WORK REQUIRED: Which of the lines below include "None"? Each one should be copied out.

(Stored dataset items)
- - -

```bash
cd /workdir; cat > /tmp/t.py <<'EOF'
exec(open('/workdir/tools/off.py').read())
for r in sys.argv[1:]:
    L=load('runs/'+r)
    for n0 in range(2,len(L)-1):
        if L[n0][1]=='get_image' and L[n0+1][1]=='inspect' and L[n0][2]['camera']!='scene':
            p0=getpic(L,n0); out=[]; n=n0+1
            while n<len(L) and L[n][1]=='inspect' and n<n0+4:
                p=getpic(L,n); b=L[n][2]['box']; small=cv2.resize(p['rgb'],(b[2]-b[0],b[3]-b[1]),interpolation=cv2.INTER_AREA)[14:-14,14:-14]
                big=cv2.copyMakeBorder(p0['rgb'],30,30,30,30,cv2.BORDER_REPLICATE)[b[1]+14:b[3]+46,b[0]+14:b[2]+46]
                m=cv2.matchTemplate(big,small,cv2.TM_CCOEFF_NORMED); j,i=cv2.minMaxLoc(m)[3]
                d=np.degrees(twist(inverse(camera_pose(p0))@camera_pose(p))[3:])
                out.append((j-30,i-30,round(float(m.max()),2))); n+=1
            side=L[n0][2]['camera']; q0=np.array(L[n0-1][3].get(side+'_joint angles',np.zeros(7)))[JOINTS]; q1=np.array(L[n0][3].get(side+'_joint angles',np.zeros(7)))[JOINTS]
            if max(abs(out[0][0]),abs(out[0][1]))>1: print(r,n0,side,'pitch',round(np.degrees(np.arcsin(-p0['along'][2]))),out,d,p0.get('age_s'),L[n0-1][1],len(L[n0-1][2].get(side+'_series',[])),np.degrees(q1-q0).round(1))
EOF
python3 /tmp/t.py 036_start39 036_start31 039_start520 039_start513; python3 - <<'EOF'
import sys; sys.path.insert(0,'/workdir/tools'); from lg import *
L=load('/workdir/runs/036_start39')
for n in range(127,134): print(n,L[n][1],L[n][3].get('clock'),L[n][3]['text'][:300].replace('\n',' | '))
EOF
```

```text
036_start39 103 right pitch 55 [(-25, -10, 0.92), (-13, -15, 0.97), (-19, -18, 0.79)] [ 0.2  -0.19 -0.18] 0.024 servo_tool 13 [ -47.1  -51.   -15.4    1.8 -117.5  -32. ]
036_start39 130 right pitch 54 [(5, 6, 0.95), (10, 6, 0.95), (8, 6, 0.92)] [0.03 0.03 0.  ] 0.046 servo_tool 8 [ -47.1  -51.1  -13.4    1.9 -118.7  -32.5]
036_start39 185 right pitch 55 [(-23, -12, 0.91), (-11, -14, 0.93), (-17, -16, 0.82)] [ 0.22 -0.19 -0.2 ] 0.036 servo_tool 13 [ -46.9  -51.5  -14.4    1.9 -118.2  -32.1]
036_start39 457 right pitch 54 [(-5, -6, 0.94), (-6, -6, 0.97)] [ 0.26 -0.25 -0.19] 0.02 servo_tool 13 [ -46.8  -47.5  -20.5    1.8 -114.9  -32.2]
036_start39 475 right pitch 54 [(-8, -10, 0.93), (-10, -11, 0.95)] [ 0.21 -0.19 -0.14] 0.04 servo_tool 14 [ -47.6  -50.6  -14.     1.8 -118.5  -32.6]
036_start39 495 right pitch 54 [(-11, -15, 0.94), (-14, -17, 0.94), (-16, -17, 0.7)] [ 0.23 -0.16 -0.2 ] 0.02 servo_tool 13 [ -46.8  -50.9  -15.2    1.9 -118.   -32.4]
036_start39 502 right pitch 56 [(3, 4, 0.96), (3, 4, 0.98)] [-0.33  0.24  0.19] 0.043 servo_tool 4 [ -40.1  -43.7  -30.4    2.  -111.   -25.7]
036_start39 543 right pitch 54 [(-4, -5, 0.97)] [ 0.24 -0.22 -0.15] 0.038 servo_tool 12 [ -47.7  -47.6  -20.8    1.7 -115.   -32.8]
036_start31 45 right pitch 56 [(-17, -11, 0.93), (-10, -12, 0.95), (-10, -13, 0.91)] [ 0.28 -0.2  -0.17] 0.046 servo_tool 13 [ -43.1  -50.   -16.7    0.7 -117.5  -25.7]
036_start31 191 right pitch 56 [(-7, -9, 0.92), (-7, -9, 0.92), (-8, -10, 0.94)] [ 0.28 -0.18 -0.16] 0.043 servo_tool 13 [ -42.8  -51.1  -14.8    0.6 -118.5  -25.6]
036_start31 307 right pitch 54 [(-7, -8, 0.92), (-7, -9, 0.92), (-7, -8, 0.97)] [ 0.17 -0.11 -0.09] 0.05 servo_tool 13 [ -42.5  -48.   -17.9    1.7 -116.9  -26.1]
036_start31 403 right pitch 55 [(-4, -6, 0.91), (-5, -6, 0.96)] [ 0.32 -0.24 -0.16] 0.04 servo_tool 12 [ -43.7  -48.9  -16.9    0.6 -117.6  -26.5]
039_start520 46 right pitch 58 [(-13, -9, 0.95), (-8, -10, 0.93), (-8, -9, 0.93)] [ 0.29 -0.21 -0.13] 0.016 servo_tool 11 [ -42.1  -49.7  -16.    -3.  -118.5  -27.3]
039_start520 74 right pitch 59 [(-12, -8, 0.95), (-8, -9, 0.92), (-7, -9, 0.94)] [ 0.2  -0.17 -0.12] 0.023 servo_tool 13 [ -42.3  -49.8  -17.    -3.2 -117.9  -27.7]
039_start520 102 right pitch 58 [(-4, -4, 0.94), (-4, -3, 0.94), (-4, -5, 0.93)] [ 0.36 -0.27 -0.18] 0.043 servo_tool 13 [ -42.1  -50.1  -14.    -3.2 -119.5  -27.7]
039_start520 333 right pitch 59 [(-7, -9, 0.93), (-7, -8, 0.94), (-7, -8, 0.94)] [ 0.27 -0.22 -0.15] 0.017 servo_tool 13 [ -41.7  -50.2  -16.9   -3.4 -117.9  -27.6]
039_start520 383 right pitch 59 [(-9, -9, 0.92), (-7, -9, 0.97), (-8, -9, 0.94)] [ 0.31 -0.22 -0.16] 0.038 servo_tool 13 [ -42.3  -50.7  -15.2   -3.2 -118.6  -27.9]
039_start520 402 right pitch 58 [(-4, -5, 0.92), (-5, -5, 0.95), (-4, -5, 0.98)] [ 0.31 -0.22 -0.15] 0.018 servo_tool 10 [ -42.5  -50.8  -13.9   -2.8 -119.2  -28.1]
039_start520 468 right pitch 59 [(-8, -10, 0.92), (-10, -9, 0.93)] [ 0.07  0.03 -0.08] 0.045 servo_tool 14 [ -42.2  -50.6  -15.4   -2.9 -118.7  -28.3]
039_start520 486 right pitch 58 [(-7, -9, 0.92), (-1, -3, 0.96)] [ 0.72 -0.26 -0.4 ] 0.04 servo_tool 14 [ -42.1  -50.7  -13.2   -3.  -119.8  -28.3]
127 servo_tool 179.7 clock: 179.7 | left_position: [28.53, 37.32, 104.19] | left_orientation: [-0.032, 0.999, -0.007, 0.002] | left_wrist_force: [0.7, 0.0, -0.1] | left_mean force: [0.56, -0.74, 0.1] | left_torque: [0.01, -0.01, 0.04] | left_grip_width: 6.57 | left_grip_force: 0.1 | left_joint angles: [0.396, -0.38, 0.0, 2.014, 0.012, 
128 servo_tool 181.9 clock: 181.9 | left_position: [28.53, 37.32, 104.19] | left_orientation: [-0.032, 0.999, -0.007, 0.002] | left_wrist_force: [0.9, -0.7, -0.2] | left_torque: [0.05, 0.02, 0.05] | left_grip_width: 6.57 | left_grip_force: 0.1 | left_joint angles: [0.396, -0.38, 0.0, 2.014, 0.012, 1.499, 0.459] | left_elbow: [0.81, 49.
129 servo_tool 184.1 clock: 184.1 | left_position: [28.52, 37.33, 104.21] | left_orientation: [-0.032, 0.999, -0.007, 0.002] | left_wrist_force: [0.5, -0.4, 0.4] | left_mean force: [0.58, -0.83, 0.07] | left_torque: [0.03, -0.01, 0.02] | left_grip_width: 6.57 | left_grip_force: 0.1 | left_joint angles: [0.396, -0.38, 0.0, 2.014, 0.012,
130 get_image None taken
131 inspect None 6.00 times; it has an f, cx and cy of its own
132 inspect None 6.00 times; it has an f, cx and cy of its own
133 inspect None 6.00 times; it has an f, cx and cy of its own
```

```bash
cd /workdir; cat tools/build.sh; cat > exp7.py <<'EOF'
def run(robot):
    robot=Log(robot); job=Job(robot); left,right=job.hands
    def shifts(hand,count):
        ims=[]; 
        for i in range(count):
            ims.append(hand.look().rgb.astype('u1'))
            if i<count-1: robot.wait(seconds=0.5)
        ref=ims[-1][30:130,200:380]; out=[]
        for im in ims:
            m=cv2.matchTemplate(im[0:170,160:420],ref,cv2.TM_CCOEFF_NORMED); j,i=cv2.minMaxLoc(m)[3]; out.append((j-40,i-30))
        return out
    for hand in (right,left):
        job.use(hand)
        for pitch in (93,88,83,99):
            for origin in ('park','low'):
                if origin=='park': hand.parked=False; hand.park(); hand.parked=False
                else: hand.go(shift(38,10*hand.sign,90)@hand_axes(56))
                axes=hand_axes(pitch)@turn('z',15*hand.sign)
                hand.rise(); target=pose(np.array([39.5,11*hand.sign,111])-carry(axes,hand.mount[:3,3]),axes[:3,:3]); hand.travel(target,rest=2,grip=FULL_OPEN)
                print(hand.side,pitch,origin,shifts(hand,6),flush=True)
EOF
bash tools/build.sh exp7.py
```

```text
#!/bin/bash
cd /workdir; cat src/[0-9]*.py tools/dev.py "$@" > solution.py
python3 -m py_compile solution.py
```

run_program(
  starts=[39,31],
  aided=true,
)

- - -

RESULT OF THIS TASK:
130 get_image None taken
131 inspect None 6.00 times; it has an f, cx and cy of its own
132 inspect None 6.00 times; it has an f, cx and cy of its own
133 inspect None 6.00 times; it has an f, cx and cy of its own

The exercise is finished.